In the world of health care, no two days are the same. Industrial accidents, natural disasters, and mass casualty incidents are all very real emergencies that require the expertise of health care providers. These high-stress situations require health care professionals to act fast and work as a team while addressing an endless string of unexpected elements. To prepare students for life after graduation, the School of Nursing collaborated with the Medical College of Wisconsin (MCW) to host a disaster workshop for junior nursing students and MCW residents.

The disaster workshop included five stations. Three included hands-on learning experiences that featured high-fidelity mannikins as well as live actors portraying patients. Interprofessional teams of MSOE nursing students and MCW residents cared for a patient experiencing a chemical exposure in the emergency room, worked to triage patients in a mass casualty event following a tornado, and assisted a victim who was trapped under a beam after a simulated explosion. They also heard presentations from Flight for Life nurses on how to prepare a patient for transport as well as engaged in an active shooter presentation from MSOE Public Safety Sergeant Trevor Schmitt.

 Station one was a chemical exposure simulation. For this, one MCW resident took the lead, calling out orders on what was needed to stabilize the patient. This included directions on the type and amounts of medications and fluids that were needed, intubation, and requesting information on patient status. Nursing students moved forward with monitoring vital signs, providing respiratory support, and administering IV fluids and medications to the patient.

“Working with the interdisciplinary team was even better than I could’ve imagined,” said Kayla McQuestion, MSOE nursing student. “The MCW resident in our group did a really good job at explaining everything as we went, which was really helpful.”

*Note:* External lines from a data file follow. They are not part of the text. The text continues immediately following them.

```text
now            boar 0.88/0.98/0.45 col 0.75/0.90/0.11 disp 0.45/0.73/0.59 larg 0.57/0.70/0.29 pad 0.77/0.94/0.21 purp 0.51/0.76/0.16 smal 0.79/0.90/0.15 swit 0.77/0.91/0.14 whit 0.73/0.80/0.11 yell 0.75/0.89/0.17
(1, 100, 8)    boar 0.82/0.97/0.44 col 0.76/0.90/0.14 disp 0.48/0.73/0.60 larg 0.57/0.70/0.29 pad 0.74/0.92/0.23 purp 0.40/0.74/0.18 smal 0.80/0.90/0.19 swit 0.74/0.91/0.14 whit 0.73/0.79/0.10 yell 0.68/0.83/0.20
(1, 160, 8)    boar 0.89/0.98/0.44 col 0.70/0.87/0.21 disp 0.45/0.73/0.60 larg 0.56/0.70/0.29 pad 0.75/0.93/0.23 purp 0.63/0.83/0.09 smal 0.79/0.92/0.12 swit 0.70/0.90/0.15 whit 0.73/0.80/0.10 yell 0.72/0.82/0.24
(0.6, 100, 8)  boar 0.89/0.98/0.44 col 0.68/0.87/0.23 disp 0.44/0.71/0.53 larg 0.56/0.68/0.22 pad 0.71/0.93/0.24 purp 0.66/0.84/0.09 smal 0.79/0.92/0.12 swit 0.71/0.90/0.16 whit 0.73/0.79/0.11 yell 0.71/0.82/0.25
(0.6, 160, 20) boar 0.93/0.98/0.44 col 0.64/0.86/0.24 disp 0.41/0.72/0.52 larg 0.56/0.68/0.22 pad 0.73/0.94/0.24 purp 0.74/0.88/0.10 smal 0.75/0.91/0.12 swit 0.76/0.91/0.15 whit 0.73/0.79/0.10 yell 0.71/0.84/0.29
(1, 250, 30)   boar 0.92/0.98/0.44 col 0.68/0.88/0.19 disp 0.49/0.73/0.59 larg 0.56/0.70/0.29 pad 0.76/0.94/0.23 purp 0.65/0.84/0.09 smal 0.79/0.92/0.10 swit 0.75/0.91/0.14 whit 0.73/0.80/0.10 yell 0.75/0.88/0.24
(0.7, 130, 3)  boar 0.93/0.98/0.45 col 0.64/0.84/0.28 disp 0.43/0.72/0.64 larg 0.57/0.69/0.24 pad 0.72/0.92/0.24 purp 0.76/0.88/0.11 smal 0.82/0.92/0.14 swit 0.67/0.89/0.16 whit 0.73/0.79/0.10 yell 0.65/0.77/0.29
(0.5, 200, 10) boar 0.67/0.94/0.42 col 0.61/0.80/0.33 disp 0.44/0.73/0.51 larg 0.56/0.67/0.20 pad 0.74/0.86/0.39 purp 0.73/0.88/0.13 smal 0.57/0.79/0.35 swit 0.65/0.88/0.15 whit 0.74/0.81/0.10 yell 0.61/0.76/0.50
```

Throughout the simulation, the MCW residents asked MSOE students for assistance and checked in to see if they had questions or any other ideas while caring for the patients. This collaboration gave students an inside look at what their future careers will look like.

“Our nursing students will be working with physicians when they graduate, so this experience allows them to learn how to collaborate and communicate effectively when caring for a patient,” said Dr. Carol Sabel, School of Nursing professor and chair. “Collaboration and communication are essential for physicians and nurses in order to provide high quality patient care. This practice should help them to recognize the importance of this.”

A second station was a mass casualty, where students had to use incident command skills and SALT (sort, assess, lifesaving interventions, treatment/transportation) triage to prioritize patient care. This experience simulated the aftermath of a tornado with a multitude of patients needing assistance. Live actors portrayed a wide variety of injuries, ranging from hearing loss, difficulty breathing, amputations and even death. The students were required to triage the patients with different color cards to signify their care priority. The cards included green for minor injuries, yellow for “delayed care”, red as needs immediate attention, and black signifying the person was deceased.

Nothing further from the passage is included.